His father explained that European countries like England, Denmark, Holland, and France were admitting unaccompanied Jewish children as refugees. He had learned from Auerbach administrators of arrangements they were making to send some children to Paris, where they would be cared for by a Jewish rescue organization. He had already signed Stephan up. It would be safer for him in France, said his father.
“Leave Germany without you?”
Stephan realized his dream of reuniting with his parents was lost.
His father promised that they would join him as soon as possible in France—or possibly in America. “We’ll see.
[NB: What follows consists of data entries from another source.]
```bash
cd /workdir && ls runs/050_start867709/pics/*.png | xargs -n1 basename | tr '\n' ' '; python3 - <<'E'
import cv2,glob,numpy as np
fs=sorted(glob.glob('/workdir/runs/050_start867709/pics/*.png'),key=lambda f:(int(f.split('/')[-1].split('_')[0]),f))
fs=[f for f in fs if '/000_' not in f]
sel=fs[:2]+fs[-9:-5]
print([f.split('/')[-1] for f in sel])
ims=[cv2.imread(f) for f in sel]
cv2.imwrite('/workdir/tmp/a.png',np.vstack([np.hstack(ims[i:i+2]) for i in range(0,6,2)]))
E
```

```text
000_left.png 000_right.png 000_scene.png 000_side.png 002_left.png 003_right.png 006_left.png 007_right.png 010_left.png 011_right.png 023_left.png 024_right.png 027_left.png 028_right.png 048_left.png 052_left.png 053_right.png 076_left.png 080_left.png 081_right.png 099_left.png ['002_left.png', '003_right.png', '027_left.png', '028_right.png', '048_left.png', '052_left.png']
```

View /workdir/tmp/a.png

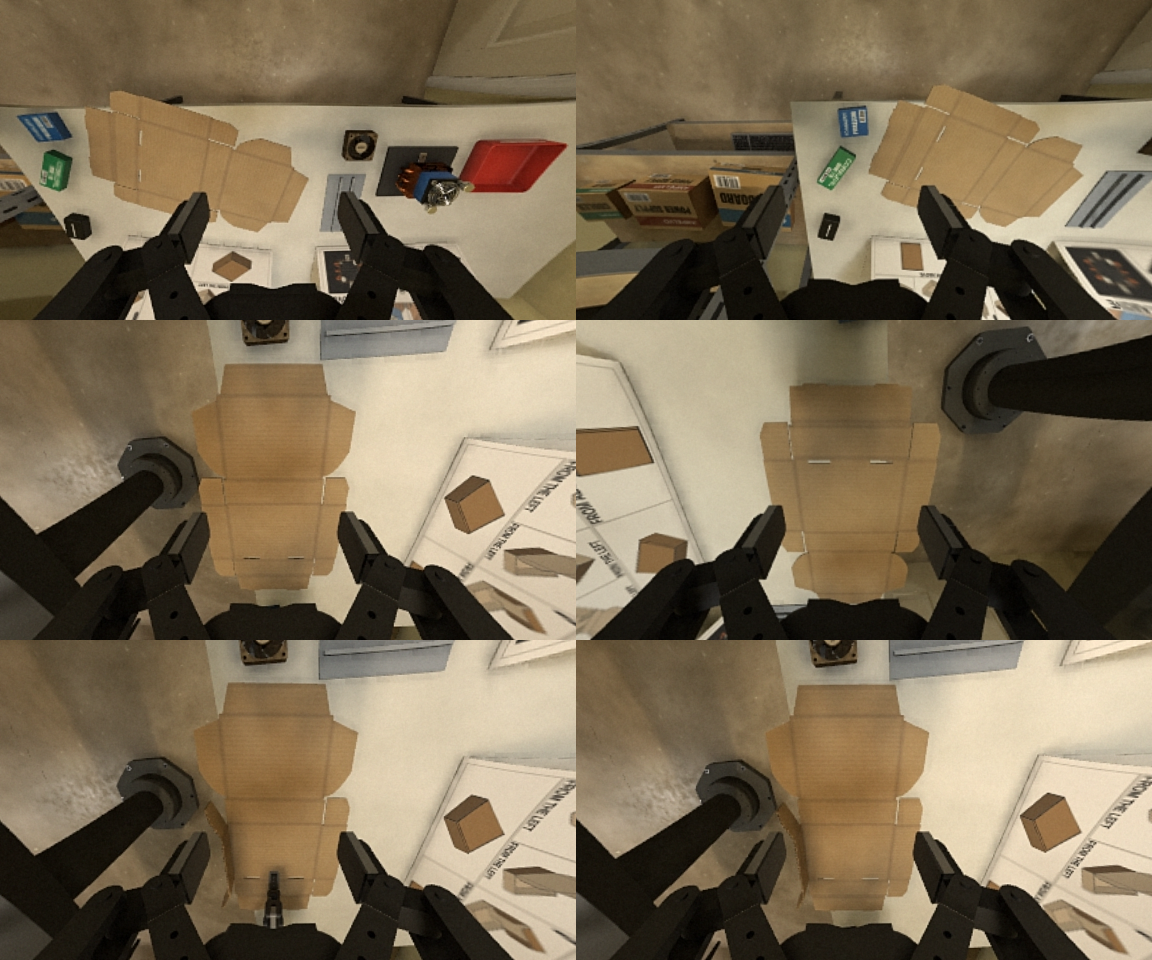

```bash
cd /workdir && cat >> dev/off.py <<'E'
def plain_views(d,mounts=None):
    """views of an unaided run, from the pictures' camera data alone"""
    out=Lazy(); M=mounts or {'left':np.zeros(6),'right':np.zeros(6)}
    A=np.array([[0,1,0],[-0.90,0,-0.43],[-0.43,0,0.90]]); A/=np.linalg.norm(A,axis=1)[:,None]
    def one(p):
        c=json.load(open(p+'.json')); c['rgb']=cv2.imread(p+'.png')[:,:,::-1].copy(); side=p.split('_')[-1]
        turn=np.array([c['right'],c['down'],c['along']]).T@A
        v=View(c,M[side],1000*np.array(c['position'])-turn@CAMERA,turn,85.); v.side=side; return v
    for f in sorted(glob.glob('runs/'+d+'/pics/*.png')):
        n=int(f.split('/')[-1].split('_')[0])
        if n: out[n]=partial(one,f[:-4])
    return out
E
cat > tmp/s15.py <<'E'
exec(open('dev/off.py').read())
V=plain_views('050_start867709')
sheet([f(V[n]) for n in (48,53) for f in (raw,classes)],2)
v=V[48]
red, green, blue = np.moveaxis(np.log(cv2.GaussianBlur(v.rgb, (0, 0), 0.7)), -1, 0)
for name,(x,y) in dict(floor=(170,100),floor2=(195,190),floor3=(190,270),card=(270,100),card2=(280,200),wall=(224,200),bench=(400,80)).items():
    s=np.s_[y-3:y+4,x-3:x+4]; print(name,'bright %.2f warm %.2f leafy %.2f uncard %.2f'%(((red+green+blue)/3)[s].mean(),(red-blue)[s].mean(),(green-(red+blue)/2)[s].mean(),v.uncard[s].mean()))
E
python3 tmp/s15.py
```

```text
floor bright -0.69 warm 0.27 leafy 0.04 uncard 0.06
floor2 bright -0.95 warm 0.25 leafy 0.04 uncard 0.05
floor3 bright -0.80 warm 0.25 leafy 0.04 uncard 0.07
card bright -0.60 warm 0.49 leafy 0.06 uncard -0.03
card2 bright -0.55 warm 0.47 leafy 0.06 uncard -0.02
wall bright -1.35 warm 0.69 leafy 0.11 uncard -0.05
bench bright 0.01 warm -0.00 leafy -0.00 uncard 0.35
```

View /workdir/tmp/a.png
We will write each other.”
On July 4, 1939, Arthur and Johanna took Stephan to Berlin’s cavernous Anhalter Bahnhof railroad station. There, they found a group of about forty boys and their chaperons off in one corner. Stephan knew about a dozen of the children from the orphanage. As relatives said their good-byes, many of the younger boys were laughing, joking with each other about the great adventure they would soon embark on. Aware of the trip’s implications, Stephan stayed silent.
None of the adults present, including Arthur and Johanna, revealed to their children any foreboding that they might not ever see each other again. Of course, as the situation in Germany worsened daily, the grown-ups knew this was a possibility. Arthur had had to sign a conservatorship document assigning the legal responsibility for Stephan’s welfare to the rescue organization until he was eighteen. Even without parental permission, the organization would be free to take Stephan to wherever they felt he would be safe.
As the group moved toward the train platform, Stephan heard his father calling out to him: “Be sure to behave.”
Stephan went back to the last car as the train pulled out of the station, and looked out a frost-covered window at Berlin, fading into the distance behind him. With his finger, he drew three X’s in the condensation on the pane. The triple X was a well-known German sign of displeasure. It would be left, for instance, by a customer on the check at a restaurant after a bad meal, signifying that he would not come back.
Stephan was a German, but he was also a Jew. And after what he had already lived through in his young life, he never wanted to return to Germany.